I failed to mention that the Accessory Gear-Driven Main Hydraulic Pump is still providing flow and some pressure even after the Aux. Hyd. Pump is shut down, and along with the Hydraulic Accumulator will also work to keep the hydraulic system pressure from decaying quickly on a shutdown.

I believe that the operators have the same behavior around the world.

Sir, we have 8 gas turbine each one started around 250 time two years ago. The normal shutdown was mentioned Previously which the hydraulic pressure is 2.5 bar at cooldown, and this pressure built up by main hydraulic pump rotating. The strange thing when the pressure hold 20 bar at the cooldown that mean the valve which responsible to drain the prssure after the unit shutdown failed but i don't any one.

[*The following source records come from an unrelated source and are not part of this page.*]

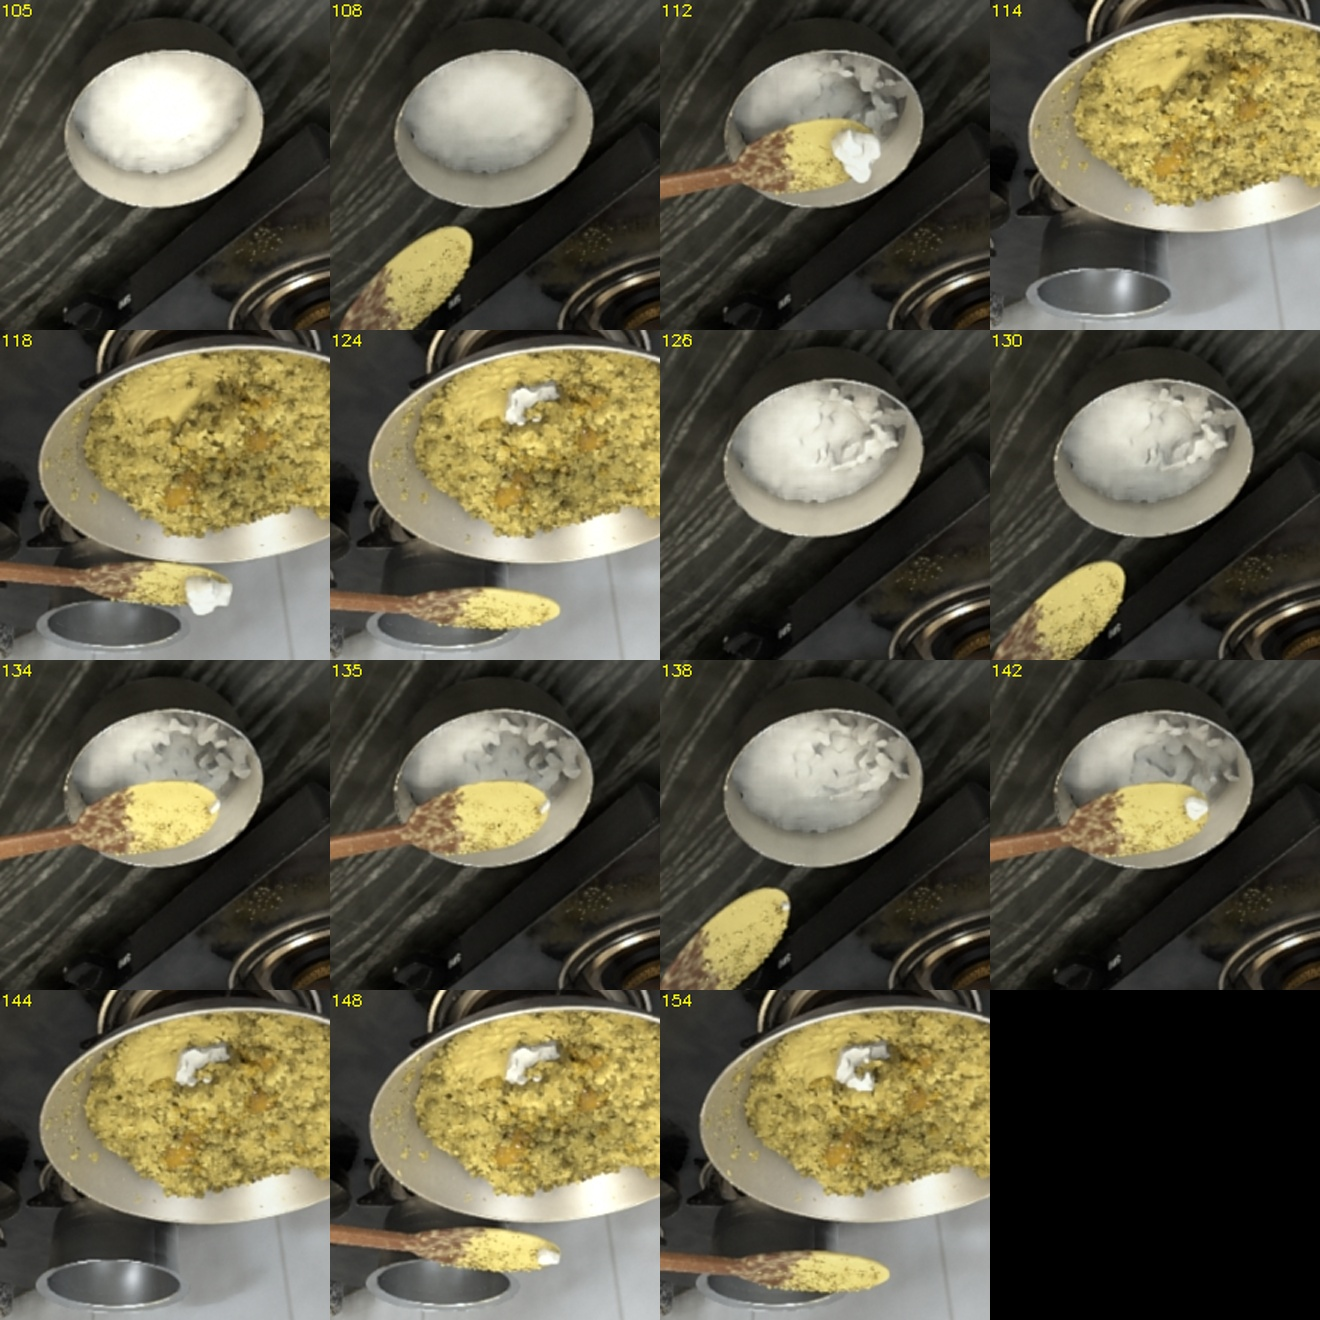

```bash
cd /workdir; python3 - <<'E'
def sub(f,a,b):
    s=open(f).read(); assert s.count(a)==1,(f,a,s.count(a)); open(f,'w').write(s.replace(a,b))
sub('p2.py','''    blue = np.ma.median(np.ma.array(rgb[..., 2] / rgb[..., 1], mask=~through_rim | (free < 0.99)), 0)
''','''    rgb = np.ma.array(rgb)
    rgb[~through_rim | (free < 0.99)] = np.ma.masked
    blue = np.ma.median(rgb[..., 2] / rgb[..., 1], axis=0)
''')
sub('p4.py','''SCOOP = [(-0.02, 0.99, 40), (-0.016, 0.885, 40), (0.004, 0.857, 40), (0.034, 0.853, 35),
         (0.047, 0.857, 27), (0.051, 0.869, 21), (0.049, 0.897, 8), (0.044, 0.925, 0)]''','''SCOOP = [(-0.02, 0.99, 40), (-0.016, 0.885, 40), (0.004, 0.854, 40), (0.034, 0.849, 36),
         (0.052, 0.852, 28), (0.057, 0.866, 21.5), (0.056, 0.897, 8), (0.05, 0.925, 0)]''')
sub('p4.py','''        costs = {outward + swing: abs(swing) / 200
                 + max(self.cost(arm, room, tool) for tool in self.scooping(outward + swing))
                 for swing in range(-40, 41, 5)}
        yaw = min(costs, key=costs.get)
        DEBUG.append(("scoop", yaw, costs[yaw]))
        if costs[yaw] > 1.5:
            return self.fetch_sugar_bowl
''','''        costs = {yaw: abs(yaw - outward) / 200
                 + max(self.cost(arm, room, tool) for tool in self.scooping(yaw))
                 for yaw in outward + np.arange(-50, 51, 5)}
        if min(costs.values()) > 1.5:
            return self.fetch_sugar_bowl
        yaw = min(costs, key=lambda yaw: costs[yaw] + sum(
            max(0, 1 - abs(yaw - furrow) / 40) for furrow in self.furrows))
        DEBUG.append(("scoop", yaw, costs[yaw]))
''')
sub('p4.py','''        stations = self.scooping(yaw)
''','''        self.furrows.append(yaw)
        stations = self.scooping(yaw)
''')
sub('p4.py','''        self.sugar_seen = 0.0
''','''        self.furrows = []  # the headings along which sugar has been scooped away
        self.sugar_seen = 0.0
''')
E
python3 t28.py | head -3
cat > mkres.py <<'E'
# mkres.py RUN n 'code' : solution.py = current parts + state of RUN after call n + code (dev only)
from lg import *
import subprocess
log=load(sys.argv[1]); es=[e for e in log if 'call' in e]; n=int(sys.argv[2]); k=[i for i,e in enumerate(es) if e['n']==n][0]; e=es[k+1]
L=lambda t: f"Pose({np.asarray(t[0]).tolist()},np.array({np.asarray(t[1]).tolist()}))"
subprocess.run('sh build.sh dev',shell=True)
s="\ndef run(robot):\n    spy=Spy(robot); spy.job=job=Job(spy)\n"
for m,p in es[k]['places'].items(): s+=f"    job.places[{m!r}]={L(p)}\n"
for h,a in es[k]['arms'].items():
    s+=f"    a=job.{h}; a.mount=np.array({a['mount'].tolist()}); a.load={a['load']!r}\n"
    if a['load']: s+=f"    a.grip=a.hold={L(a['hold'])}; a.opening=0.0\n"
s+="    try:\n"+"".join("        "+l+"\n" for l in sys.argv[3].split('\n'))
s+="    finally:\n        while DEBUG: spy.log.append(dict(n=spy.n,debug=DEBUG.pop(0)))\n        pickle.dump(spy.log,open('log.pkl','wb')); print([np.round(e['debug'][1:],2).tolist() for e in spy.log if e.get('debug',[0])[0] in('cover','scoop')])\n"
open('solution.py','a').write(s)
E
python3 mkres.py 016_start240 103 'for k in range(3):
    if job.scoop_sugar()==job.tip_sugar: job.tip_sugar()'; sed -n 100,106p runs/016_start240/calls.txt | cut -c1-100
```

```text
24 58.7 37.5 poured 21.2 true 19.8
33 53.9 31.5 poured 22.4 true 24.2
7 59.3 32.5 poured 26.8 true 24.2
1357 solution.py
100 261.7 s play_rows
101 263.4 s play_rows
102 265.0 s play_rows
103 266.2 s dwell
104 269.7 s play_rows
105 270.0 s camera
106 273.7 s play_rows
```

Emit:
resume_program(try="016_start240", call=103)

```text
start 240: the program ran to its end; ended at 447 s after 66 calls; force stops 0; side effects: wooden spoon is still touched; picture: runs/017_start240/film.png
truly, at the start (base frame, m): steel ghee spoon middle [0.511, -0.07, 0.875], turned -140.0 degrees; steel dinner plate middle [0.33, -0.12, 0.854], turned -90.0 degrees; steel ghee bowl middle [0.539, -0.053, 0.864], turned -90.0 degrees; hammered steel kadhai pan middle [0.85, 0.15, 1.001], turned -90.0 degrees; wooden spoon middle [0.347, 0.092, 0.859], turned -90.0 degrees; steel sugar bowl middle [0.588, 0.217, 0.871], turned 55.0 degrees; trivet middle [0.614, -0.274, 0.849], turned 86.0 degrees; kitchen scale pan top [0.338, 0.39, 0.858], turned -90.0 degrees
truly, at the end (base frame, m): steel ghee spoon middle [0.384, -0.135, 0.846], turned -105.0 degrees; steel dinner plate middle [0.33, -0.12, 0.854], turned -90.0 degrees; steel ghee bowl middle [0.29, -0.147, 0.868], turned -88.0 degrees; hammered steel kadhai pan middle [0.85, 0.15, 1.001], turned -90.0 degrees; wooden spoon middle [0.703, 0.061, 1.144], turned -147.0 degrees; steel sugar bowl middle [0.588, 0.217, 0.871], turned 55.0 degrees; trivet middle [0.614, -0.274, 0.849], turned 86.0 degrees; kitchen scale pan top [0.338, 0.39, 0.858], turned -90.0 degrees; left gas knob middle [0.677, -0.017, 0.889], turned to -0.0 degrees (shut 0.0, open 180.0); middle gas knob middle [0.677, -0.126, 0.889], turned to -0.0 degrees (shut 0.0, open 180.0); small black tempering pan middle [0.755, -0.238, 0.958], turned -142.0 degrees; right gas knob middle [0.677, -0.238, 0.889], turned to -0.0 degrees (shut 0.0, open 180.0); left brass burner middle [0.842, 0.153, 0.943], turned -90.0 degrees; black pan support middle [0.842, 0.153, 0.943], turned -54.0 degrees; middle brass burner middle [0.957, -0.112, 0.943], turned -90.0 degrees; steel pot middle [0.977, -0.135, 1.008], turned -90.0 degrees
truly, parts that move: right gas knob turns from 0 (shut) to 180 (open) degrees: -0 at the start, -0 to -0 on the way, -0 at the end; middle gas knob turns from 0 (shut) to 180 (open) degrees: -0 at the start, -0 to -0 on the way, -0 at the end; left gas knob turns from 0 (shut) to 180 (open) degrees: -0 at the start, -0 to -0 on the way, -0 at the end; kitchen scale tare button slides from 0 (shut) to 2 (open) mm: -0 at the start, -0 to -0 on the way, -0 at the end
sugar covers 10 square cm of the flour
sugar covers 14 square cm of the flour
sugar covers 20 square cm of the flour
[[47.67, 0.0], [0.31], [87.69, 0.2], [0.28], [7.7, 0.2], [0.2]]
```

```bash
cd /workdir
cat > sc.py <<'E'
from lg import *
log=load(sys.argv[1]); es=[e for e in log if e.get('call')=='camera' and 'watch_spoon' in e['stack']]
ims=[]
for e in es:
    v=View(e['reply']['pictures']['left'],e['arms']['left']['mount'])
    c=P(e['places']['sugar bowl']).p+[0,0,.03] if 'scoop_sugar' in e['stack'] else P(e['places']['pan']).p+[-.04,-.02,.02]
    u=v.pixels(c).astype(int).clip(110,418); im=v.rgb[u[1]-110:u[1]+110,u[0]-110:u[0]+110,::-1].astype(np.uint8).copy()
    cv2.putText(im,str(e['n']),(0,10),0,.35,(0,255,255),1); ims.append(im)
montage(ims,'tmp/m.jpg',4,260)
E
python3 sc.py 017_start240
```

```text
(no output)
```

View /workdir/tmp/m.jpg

I know this issue will not affect on the operation but i wanted to know the explanation of this abnormal shutdown.

Thanks sir

MOmar91,

If you would put your Hydraulic System P&ID up on, say, DropBox or OneDrive or Google Drive, and then post the link to the drawing in this post we might be able to make a more reasoned assessment. In my experience with GE-design heavy duty gas turbines--prior to Belfort getting involved--I have never seen any solenoid or device that was energized to relieve hydraulic pressure during a shutdown. Having said that, many units have a 20TV-1 solenoid that ports hydraulic pressure to a double-acting cylinder that moves the IGVs. I could envision a condition whereby when 20TV-1 was de-energized it would port a significant amount of hydraulic oil to the actuator to cause it move the IGVs to the mechanical closed stop and act to reduce the pressure in the hydraulic system (from the Main Hydraulic Pump and the Hydraulic Accumulators).

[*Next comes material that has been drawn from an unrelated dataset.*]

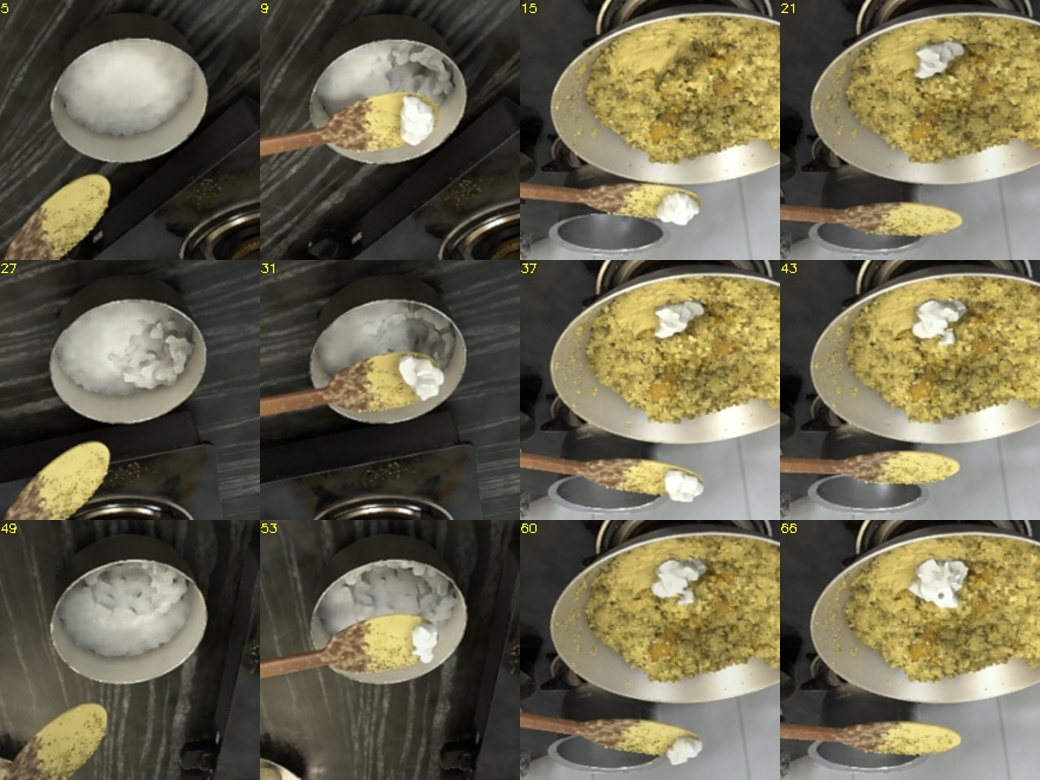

But even that isn't a really significant amount of oil and in my experience doesn't significantly reduce the hydraulic system pressure at the time of 20TV-1 de-energization.

So, unless GE-Belfort have re-invented the wheel, it's not clear what you are referring to. Only by reviewing the Hydraulic System P&ID from your site could any further comment be made about the perceived issue you raise in this thread.